The Tories are coming for the Minimum Wage – get angry

What is the greatest achievement of Labour’s most recent stint in government? Is it Sure Start? Record investment in schools and the NHS?

For some it may be, but I’m willing to bet that most of you think it’s the Minimum Wage.

Before it was introduced millions were working for terrifyingly small salaries as low as £1 an hour. The minimum wage made work pay and released millions from the most abject poverty. Despite the scare-mongering from the right, it didn’t cost jobs. It set a legal floor below which we as a society said we would not allow – or force – people to go.

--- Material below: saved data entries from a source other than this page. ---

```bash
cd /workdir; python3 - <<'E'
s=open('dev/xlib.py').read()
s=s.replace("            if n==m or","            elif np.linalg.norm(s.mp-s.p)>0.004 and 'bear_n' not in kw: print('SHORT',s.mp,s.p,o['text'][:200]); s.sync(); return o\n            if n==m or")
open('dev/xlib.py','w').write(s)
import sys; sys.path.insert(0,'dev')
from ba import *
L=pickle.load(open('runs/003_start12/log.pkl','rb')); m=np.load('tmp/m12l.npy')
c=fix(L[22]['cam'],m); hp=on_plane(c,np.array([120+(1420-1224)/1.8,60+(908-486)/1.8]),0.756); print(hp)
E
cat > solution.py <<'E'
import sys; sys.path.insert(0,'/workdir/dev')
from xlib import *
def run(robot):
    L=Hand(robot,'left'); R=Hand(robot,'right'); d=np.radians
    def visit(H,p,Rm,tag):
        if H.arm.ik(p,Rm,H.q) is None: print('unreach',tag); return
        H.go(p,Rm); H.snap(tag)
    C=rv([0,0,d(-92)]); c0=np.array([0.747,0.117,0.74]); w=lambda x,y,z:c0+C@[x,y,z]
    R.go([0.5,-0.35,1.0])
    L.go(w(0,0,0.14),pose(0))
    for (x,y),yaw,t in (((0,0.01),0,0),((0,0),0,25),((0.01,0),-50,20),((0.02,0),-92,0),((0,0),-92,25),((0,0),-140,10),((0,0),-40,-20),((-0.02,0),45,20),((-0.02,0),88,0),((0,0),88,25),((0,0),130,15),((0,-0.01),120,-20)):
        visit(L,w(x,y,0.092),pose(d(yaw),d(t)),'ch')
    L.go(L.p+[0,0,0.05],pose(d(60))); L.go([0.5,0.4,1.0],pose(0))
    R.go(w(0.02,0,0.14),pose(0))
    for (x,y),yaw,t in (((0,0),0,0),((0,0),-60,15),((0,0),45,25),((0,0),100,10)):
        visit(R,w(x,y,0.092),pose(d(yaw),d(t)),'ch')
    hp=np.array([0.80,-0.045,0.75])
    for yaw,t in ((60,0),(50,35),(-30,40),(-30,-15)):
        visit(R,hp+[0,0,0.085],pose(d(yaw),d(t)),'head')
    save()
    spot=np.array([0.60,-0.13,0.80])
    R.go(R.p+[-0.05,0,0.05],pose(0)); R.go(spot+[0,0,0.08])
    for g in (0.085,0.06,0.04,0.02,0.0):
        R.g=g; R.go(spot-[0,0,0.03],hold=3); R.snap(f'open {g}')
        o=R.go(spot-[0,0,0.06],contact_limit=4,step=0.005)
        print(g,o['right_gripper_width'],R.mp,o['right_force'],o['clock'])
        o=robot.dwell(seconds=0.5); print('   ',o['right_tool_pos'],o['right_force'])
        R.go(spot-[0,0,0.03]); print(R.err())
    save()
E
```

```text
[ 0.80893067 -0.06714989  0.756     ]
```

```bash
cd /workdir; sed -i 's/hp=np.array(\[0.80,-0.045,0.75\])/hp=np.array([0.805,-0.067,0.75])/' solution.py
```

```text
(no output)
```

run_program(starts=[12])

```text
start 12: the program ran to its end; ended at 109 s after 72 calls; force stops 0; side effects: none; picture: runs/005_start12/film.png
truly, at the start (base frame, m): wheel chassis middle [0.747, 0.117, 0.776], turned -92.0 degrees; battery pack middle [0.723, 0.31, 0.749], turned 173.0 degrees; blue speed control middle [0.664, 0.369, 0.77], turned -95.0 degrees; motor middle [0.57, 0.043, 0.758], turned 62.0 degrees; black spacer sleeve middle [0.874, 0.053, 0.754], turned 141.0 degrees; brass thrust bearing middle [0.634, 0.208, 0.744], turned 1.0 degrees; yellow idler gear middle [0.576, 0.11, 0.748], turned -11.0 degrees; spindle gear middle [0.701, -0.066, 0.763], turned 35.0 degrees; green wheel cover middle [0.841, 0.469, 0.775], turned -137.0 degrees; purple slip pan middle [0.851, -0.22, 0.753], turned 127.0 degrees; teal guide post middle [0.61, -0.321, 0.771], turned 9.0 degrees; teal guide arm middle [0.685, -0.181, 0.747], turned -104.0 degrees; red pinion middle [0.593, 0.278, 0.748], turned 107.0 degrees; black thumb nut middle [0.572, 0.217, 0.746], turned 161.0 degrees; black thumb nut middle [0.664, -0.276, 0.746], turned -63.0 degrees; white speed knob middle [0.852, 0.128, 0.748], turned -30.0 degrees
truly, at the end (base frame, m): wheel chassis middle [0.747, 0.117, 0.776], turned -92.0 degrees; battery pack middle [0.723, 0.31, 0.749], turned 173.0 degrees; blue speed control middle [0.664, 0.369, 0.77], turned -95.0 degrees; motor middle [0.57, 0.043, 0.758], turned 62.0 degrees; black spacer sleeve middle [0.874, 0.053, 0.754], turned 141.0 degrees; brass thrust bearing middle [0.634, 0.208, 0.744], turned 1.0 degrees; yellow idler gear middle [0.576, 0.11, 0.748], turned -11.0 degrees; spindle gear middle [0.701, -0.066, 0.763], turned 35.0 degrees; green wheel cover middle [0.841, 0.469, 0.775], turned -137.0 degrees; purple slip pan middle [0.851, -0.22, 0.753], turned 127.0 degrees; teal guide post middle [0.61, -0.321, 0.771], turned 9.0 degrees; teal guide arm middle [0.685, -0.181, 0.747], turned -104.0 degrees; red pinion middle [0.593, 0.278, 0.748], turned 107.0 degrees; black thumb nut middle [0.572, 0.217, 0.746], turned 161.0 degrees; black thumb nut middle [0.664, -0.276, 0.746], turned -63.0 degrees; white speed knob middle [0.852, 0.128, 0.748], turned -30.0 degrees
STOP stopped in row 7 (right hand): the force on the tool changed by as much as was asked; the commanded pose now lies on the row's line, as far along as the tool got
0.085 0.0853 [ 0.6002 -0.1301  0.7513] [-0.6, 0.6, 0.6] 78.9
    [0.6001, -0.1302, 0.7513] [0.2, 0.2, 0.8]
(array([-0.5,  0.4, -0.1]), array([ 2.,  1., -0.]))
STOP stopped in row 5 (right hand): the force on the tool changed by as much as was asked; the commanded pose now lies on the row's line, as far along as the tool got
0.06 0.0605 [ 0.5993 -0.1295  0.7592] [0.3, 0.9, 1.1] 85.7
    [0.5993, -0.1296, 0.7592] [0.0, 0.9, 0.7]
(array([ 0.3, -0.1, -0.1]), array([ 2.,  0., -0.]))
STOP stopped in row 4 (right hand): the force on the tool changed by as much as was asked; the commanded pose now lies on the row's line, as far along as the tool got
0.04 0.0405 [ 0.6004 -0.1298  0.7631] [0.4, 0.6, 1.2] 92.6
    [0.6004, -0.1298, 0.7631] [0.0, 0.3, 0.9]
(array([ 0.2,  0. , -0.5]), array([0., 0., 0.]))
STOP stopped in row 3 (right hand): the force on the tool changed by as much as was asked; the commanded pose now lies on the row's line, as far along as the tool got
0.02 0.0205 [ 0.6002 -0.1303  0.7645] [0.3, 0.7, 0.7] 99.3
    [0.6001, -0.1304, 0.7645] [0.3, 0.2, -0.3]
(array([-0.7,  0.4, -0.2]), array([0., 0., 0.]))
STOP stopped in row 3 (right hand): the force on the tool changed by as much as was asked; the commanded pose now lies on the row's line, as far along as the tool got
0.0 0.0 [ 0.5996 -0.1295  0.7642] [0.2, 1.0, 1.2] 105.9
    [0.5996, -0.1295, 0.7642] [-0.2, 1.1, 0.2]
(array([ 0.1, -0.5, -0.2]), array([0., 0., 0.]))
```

And yet, it wasn’t enough.

Now the debate has moved on, and the discussion now revolves around the Living Wage, which far from being a luxury is the bare minimum that it is estimated people need to live on. The Living Wage is the point at which people begin to exit poverty. And yet the Tories – rather than embracing the Living Wage for those who get up to clean Britain’s offices while George Osborne’s curtains are still closed –  may be about to introduce the first cut to the minimum wage.

The Telegraph reports this morning that:

“The minimum wage for millions of people could have to be capped or frozen in future if it risks damaging jobs or the economy, the Government has said.

It has told the Low Pay Commission, which sets the minimum wage, that it must formally consider its impact on “employment and the economy”, before agreeing future increases.

The change, which will be written into the Commission’s new terms of reference, raises the prospect of the first ever across-the-board freeze or cut in the minimum wage for everyone if the economic uncertainty continues.”

Firstly, it’s unclear how the government believes that taking money out of the pockets of the poorest in society will aid the economy. We’ve been here before – with the real terms cut in benefits (including in work benefits) – so it’s little surprise to see such alarming economic illiteracy repeated here.

Secondly, read the last line of that quote from the Telegraph again – “the prospect of the first ever across-the-board freeze or cut in the minimum wage for everyone if the economic uncertainty continues.” George Osborne has steered the economy away from recovery and towards stagnation and repeated recession. And so those on the minimum wage must pay for his mistakes – and the mistakes of others.

I must have missed the part of the financial crisis that was caused by minimum wage shop workers and cleaners.

It’s not just the Tories that are to blame for this though – there is complete acquiescent obedience from the Lib Dems. Here’s a particularly mealy mouthed quote from Lib Dem Employment minister Jo Swinson:

“The level of employment is now above its pre-recession peak, but the employment rate is below the pre-recession peak. This means that we believe that caution is required – particularly as the minimum wage rate is now at its highest ever level relative to average earnings for adults, and remains high for young people.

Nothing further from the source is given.